Laser hair therapy is one of the latest techniques in hair loss treatment. Clients can purchase a laser unit to use from the home or can come into a professional clinic or salon for treatment, or a combination of both. You must have laser hair therapy treatment at regular intervals, normally a couple of times a week, in order to stimulate any hair growth.
“You can’t get the same results from a home unit as from a medical-grade or salon-quality unit,” says McKenna. “And oftentimes, buying a laser to use at home is sort of like buying gym equipment — you don’t really use it once you have it at home. You need to be really honest and true with yourself whether you are going actually utilize it.
“Even if you do home laser therapy, the ideal situation would be to use it every other day at home and then once a week or once every other week come in for professional treatment. The cost is generally $75 to a couple hundred dollars monthly, with a total investment of $1,000 to $4,000.”
Hair transplant surgery
“The cost of hair transplant surgery varies from $5,000 to $15,000, depending on the clinic and the number of grafts,” says Dr. Robert M. Bernstein, board-certified dermatologist, hair transplant surgeon and founder of Bernstein Medical — Center for Hair Restoration in New York City
Bernstein emphasizes the importance of a thorough consultation and research before you decide to undergo hair transplant surgery.

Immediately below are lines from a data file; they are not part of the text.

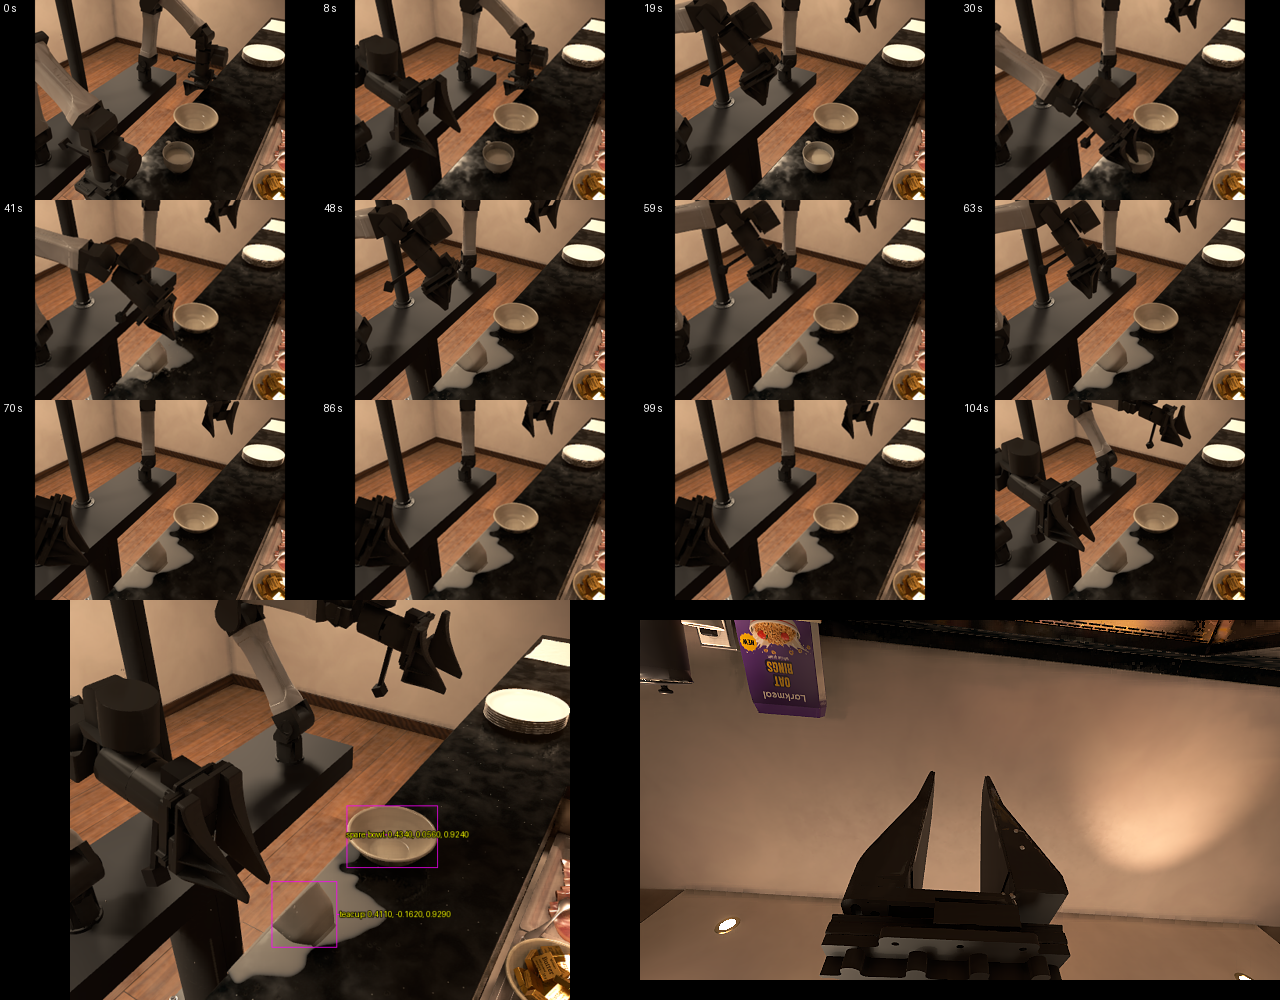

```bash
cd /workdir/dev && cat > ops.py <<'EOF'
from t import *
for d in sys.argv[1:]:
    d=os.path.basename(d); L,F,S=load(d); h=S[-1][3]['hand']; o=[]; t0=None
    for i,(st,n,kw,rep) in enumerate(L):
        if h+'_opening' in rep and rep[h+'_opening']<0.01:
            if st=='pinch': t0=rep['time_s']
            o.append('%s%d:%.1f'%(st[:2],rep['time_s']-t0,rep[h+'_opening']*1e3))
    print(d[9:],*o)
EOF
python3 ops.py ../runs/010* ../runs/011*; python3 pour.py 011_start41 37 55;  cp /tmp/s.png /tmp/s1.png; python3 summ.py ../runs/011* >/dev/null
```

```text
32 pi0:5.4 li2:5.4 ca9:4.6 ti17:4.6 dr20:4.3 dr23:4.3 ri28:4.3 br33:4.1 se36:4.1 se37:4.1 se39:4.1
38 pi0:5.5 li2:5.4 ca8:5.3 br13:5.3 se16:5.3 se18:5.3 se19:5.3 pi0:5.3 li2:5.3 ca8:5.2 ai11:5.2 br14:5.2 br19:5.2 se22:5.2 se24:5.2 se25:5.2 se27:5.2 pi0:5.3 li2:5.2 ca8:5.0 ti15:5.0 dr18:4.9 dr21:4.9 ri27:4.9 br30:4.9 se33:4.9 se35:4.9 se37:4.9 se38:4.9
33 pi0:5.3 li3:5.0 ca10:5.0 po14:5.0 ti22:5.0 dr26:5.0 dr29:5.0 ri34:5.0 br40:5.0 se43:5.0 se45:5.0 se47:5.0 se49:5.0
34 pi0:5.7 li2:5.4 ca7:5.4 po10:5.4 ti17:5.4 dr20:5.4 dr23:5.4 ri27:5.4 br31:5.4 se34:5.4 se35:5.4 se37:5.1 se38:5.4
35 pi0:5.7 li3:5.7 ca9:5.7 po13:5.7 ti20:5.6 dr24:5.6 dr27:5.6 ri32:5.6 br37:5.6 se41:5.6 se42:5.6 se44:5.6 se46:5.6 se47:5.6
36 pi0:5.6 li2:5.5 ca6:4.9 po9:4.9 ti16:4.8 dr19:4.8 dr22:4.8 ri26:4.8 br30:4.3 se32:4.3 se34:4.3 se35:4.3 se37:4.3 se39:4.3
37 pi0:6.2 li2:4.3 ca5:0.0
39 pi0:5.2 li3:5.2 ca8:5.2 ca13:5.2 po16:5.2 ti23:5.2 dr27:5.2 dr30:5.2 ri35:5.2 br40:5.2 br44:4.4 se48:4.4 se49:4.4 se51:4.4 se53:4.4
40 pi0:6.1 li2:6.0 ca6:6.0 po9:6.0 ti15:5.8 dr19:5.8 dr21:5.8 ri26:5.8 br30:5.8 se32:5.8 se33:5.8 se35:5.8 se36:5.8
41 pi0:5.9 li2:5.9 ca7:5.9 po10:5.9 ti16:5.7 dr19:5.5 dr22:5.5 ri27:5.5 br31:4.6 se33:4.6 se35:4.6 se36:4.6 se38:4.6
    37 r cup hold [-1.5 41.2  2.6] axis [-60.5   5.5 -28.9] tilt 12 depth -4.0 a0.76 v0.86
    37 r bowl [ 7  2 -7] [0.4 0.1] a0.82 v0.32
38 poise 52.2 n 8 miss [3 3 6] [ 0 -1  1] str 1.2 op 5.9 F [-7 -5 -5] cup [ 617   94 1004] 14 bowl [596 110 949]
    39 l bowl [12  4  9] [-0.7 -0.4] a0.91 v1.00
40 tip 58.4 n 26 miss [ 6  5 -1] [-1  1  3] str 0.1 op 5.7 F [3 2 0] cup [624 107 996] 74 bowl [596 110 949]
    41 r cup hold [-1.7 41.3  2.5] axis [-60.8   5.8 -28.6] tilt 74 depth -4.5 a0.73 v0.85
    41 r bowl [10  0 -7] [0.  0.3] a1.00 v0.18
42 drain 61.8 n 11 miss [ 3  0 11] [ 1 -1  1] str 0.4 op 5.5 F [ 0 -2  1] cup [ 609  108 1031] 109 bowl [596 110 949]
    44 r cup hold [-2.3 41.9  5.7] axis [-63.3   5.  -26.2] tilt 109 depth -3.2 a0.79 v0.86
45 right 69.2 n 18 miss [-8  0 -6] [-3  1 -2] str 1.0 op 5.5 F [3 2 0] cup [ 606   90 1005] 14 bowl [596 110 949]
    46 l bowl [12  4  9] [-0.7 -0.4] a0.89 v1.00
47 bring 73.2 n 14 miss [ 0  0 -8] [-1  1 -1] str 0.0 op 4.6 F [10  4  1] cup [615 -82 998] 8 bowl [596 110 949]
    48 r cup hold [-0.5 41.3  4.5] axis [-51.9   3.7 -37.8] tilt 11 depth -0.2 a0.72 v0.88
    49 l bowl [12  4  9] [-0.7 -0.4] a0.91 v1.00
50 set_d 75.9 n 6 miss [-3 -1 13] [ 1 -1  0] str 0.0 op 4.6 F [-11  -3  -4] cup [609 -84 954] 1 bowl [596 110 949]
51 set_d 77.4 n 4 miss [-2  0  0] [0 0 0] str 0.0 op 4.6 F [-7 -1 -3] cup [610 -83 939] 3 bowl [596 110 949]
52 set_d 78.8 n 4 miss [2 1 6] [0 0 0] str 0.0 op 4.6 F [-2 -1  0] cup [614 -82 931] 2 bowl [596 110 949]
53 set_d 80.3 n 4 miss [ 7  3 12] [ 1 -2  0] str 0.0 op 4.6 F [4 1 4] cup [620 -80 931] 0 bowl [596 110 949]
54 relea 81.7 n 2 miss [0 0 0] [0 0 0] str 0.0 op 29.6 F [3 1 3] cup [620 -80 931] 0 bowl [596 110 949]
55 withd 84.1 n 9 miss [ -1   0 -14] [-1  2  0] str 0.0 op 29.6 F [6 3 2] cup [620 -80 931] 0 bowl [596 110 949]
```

“At your initial consultation, make sure you see an actual doctor, rather than a salesperson or consultant,” says Bernstein. “The doctor should take his or her time to make a diagnosis — rather than just rushing the client to surgery — and should discuss the history of your hair loss, measure the hair density, discuss the pattern and talk about medication. A good doctor will really spend time with the patient on the diagnosis and develop a long-term plan.”
At the end of the day, while personal preferences will play a role, the hair loss treatments you decide among will depend on what you can afford now and in the future. Thus, understanding the approximate costs of each type of a treatment will get you off on the right foot when making your decision.